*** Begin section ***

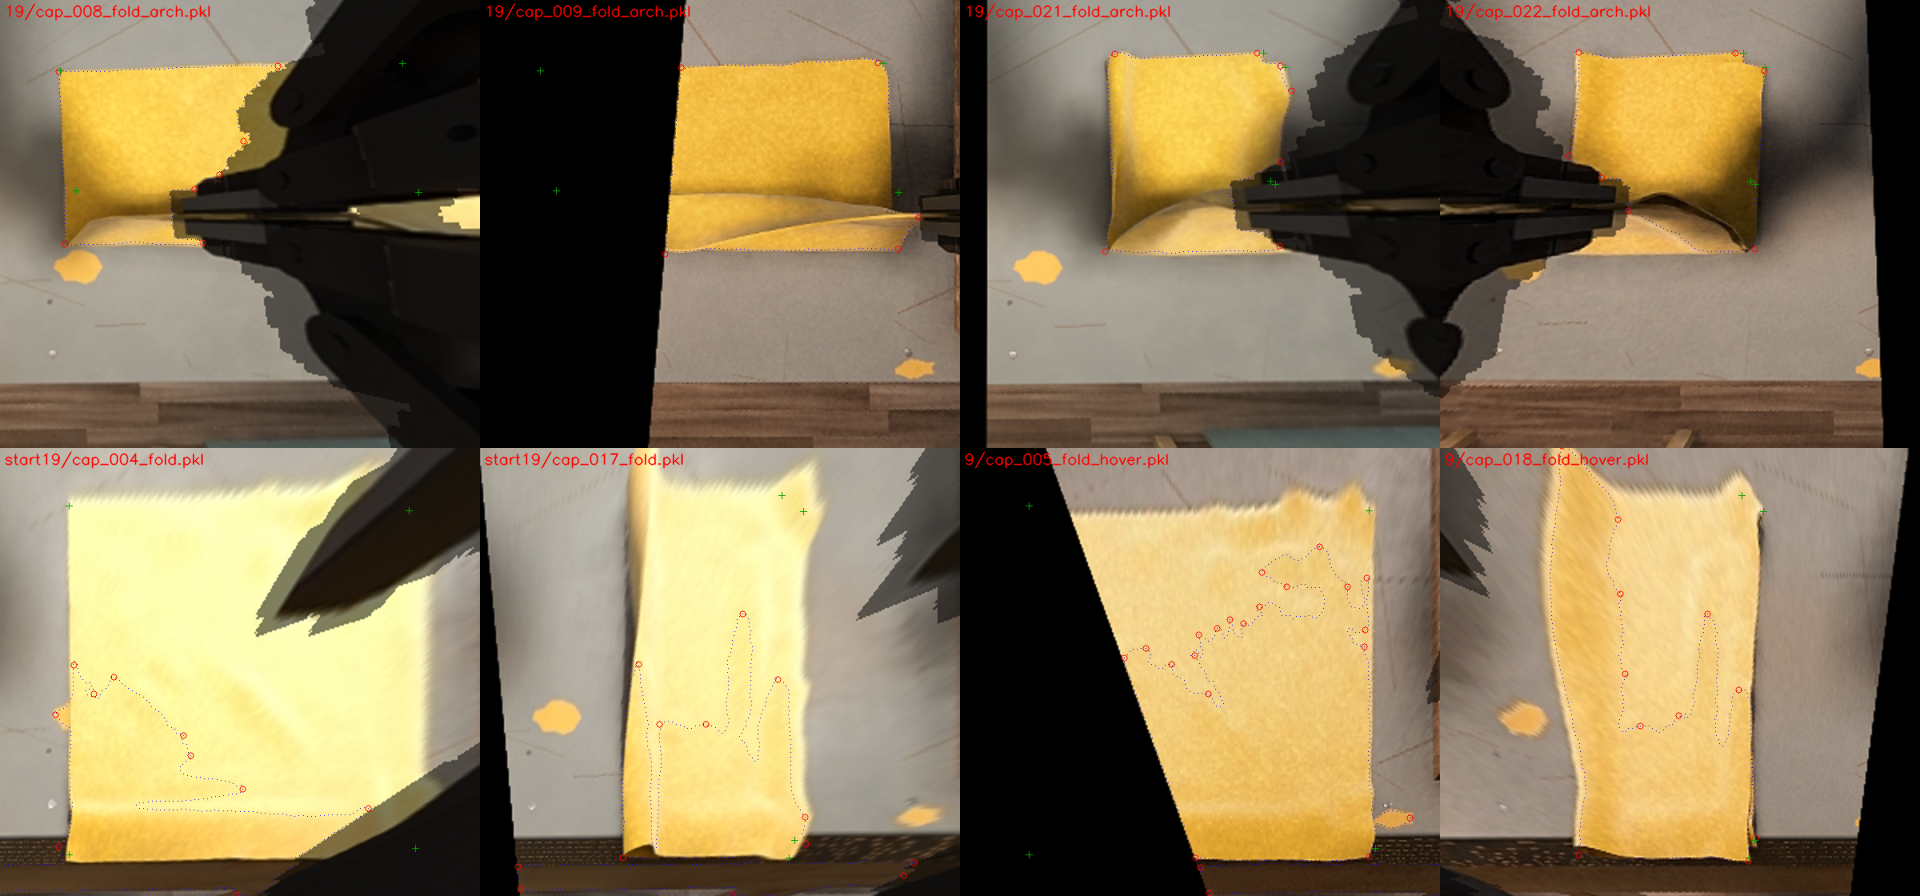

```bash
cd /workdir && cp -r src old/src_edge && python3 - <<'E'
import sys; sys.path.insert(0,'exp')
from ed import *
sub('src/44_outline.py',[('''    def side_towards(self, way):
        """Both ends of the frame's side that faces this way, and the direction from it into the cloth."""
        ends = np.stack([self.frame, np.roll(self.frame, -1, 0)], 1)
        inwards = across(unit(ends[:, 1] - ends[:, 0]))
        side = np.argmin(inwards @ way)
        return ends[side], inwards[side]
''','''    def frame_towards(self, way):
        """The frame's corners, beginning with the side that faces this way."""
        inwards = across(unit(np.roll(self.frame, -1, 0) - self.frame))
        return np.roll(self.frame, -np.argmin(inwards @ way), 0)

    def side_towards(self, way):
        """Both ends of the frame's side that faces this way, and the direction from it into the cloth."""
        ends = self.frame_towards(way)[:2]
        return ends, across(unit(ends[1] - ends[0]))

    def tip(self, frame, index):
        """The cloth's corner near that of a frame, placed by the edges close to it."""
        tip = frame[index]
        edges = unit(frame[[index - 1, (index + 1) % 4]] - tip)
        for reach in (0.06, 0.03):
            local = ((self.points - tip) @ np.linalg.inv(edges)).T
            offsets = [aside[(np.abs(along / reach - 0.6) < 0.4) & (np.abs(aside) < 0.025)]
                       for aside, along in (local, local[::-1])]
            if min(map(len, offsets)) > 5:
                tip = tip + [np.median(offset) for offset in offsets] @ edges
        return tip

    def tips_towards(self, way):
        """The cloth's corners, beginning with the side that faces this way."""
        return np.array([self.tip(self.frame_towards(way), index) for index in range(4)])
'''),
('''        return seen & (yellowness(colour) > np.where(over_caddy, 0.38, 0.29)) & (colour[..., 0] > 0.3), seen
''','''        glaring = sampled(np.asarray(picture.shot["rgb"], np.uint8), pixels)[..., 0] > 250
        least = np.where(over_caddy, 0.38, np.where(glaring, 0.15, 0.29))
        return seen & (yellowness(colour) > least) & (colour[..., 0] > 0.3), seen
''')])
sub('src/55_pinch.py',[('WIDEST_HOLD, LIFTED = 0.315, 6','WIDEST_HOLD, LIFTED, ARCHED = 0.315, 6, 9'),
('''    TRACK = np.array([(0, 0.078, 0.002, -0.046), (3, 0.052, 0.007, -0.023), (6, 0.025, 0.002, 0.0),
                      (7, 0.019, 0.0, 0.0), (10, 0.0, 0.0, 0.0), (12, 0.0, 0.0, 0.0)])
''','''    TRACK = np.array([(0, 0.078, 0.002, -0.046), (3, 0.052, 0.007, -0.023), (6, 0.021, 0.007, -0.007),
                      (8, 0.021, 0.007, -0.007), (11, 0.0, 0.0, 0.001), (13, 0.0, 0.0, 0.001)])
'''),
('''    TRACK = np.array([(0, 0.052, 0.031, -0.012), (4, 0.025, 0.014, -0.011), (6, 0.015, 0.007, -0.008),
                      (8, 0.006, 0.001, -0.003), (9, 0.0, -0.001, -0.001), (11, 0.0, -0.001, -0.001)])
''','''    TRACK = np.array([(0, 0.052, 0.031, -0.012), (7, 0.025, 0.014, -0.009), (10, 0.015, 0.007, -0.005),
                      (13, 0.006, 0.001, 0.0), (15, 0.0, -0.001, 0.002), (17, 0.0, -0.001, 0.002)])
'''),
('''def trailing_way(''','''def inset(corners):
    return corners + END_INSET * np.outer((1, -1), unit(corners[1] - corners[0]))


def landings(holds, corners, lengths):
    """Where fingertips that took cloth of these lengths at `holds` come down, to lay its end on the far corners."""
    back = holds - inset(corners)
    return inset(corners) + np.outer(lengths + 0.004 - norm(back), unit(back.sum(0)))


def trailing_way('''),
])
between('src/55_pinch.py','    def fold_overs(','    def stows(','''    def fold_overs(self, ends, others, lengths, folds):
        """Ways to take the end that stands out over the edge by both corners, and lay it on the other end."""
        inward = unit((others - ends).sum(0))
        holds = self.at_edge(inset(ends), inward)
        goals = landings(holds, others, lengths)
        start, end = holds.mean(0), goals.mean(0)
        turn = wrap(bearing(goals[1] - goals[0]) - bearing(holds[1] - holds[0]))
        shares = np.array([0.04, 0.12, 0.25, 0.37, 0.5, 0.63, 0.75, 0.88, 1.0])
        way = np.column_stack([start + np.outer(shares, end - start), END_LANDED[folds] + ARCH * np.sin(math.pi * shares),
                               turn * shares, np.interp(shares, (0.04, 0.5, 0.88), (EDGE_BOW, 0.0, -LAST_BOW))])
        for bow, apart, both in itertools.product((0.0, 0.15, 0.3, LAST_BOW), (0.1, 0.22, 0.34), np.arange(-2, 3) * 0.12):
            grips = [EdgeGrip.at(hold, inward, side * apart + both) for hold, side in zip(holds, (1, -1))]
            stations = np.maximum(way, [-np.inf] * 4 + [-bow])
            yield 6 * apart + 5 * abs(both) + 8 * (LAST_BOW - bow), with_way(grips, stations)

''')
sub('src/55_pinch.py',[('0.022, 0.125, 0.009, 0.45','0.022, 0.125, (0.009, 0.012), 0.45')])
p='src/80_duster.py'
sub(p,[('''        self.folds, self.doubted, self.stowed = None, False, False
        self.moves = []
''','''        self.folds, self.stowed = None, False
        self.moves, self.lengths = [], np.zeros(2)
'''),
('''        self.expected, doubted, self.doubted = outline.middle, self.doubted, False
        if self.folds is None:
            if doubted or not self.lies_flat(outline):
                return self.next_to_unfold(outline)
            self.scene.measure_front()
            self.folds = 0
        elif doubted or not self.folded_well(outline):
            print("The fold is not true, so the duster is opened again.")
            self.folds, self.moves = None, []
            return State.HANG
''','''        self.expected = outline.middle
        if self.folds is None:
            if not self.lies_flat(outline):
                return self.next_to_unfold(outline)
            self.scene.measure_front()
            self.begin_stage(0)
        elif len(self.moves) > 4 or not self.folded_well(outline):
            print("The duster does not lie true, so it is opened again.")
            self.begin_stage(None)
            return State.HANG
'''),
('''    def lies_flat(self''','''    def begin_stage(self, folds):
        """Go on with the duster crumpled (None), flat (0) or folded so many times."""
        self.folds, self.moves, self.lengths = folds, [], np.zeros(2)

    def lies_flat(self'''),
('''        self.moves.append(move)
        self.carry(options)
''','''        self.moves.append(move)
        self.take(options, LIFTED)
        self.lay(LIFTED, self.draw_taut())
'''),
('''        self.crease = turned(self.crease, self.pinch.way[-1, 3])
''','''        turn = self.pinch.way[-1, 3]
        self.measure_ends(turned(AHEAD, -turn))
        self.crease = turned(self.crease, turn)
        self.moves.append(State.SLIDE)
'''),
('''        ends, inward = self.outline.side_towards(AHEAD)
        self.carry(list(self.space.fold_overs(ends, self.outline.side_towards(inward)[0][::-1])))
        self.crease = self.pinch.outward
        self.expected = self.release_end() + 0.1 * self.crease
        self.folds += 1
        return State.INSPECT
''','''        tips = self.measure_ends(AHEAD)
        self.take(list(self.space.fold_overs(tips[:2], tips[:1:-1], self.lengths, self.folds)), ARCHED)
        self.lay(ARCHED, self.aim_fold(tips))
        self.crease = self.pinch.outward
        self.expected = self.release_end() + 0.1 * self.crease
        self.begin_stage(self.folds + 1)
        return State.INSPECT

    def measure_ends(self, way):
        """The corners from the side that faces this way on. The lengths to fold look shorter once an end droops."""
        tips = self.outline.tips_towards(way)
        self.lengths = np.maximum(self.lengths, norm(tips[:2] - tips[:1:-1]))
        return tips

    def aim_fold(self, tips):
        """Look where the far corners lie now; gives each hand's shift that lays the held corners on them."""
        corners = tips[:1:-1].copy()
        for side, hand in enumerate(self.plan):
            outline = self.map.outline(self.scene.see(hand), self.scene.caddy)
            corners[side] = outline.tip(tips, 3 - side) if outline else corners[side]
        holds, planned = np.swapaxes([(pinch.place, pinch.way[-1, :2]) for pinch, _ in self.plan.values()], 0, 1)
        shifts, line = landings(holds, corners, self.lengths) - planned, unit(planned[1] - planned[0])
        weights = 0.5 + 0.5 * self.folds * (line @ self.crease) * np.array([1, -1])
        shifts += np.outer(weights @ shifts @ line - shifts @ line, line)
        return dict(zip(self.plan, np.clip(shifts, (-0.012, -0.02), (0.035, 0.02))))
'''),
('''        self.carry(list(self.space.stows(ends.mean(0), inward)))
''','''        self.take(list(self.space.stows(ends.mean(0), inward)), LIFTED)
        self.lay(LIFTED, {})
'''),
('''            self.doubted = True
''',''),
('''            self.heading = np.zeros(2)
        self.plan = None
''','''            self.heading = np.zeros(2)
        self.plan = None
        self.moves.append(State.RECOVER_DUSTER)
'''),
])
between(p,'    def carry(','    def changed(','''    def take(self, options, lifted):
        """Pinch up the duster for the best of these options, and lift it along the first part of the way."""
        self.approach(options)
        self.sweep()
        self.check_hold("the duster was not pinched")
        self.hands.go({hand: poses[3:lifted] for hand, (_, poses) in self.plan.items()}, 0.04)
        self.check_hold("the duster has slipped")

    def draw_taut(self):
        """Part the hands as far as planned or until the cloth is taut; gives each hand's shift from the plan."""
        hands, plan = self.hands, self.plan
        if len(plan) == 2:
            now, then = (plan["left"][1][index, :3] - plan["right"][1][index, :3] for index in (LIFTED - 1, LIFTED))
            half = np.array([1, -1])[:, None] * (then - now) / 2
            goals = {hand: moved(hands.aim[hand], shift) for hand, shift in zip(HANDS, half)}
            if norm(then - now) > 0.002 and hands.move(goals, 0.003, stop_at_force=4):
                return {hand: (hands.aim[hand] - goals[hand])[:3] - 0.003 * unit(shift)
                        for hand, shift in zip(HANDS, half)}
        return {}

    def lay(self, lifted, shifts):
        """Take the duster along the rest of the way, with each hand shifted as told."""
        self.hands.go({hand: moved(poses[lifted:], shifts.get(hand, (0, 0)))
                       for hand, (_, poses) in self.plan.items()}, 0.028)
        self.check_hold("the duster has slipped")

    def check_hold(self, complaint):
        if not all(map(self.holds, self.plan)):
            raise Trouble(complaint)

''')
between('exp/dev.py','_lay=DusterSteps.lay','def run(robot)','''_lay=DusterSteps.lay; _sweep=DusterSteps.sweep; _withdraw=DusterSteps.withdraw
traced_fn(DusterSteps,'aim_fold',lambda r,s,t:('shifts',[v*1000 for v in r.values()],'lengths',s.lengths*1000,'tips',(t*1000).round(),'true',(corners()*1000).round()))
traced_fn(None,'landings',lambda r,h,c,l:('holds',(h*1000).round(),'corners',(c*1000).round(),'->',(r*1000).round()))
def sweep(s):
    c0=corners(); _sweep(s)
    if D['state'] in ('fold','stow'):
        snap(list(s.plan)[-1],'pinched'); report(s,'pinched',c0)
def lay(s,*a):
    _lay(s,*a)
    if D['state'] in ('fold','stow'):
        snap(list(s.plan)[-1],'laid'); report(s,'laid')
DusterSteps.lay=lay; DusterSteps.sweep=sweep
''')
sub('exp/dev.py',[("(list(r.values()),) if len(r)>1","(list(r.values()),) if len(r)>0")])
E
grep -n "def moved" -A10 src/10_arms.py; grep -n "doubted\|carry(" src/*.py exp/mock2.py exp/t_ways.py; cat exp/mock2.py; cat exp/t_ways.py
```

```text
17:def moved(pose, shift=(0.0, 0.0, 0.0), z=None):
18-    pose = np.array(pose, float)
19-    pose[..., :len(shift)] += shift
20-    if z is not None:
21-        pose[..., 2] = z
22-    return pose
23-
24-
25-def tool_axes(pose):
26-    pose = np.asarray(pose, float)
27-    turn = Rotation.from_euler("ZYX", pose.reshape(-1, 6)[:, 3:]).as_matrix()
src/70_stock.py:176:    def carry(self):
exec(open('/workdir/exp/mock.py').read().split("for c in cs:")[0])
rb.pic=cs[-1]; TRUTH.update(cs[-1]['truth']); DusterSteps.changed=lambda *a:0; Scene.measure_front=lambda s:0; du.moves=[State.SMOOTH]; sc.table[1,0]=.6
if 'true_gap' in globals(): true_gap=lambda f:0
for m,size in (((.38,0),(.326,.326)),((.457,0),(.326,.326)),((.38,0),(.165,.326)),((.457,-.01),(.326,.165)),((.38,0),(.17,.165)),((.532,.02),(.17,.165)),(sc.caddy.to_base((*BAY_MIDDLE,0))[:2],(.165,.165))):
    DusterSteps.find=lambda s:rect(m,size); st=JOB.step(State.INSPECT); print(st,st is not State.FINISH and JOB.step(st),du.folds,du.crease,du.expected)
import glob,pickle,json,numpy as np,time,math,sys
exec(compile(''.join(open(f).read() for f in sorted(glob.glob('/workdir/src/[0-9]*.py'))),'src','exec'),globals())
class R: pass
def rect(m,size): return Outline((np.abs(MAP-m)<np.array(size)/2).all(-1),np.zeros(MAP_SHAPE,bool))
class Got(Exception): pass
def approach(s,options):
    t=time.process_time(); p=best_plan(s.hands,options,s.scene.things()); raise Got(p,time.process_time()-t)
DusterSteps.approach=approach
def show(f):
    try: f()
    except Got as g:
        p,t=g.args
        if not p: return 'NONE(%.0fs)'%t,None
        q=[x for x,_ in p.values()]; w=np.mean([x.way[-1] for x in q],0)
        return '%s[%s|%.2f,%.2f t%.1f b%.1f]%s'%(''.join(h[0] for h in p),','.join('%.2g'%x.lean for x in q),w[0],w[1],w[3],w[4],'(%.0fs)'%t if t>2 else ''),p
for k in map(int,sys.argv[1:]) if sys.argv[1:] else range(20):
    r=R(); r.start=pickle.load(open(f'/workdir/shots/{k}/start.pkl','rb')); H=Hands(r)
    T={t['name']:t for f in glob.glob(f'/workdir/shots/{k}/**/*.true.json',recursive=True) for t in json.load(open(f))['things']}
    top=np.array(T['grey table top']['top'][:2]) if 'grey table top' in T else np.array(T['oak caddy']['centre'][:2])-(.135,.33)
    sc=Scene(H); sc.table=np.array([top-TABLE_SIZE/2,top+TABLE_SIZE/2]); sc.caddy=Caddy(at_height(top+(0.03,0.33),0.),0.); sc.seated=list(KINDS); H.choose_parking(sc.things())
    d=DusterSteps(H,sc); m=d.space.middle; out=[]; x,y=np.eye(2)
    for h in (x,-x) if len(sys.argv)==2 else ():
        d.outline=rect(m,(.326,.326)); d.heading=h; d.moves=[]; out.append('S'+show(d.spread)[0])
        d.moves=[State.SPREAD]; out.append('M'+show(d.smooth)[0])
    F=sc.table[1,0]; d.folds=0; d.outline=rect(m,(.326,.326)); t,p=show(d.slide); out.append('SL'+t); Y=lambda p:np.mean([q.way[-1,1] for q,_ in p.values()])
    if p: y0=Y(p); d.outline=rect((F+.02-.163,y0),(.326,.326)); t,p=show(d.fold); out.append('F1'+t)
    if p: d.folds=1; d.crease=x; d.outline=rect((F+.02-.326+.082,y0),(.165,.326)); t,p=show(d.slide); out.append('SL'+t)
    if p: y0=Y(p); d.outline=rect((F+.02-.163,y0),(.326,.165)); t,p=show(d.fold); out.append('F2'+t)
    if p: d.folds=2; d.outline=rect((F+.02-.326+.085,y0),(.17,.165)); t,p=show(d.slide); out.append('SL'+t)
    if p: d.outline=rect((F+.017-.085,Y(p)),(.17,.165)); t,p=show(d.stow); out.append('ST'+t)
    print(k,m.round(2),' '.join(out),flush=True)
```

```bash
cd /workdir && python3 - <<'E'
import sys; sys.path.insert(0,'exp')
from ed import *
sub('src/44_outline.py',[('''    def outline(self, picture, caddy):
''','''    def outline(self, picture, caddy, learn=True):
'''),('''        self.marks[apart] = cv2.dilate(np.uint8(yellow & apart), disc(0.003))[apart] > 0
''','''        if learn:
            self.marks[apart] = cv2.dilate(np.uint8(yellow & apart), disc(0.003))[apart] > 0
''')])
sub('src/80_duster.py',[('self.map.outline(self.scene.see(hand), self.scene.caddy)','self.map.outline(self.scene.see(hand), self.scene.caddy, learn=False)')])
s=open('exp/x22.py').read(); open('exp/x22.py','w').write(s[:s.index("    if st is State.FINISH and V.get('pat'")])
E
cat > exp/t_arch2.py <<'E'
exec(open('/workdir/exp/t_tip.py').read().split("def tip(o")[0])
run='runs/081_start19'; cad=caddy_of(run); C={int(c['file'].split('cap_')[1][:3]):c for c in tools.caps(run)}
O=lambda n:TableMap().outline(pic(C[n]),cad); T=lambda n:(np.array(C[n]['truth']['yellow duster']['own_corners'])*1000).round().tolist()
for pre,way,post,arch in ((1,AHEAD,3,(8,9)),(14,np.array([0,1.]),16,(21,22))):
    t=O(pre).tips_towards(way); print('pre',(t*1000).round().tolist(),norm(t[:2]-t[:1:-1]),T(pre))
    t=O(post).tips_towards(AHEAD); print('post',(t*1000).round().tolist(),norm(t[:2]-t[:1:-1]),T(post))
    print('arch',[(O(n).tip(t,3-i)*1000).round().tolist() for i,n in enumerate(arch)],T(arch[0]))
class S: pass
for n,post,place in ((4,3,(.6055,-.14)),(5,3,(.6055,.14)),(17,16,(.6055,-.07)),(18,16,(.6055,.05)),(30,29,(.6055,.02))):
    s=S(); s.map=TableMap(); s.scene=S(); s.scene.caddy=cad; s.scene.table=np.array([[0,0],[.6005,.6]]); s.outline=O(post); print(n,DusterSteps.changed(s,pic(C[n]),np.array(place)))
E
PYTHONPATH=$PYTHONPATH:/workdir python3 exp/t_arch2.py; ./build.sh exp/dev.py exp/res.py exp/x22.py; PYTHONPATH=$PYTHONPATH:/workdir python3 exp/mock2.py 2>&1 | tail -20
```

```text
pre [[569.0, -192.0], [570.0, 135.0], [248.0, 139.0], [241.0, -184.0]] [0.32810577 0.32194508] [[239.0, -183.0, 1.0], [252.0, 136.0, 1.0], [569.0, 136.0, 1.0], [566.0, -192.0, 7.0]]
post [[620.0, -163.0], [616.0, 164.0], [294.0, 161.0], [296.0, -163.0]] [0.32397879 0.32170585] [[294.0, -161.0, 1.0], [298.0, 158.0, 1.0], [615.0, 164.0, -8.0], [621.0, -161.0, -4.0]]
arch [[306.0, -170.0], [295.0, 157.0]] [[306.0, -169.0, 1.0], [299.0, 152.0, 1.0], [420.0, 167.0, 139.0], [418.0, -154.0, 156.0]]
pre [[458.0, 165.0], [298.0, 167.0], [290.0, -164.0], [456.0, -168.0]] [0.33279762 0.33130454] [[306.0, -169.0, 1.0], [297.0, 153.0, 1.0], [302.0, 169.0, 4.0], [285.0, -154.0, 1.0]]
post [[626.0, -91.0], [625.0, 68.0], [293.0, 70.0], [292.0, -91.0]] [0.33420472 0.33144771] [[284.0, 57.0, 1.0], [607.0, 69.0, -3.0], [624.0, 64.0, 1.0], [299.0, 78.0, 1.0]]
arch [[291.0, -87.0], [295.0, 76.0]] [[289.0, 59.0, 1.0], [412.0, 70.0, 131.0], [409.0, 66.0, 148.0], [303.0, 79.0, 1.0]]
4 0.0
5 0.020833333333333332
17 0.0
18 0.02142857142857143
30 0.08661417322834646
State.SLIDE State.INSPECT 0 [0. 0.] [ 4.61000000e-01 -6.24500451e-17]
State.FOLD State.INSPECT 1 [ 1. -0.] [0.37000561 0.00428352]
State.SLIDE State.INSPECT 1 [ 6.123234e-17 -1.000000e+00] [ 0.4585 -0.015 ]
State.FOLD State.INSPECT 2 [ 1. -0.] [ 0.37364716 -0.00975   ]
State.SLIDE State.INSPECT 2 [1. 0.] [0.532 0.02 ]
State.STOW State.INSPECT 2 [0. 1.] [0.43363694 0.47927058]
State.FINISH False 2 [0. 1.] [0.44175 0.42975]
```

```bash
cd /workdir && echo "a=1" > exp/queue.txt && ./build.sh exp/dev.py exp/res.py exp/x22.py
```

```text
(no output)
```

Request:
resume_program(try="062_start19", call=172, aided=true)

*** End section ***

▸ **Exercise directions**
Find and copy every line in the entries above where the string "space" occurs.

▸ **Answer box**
        self.carry(list(self.space.fold_overs(ends, self.outline.side_towards(inward)[0][::-1])))
        self.take(list(self.space.fold_overs(tips[:2], tips[:1:-1], self.lengths, self.folds)), ARCHED)
('''        self.carry(list(self.space.stows(ends.mean(0), inward)))
''','''        self.take(list(self.space.stows(ends.mean(0), inward)), LIFTED)
    d=DusterSteps(H,sc); m=d.space.middle; out=[]; x,y=np.eye(2)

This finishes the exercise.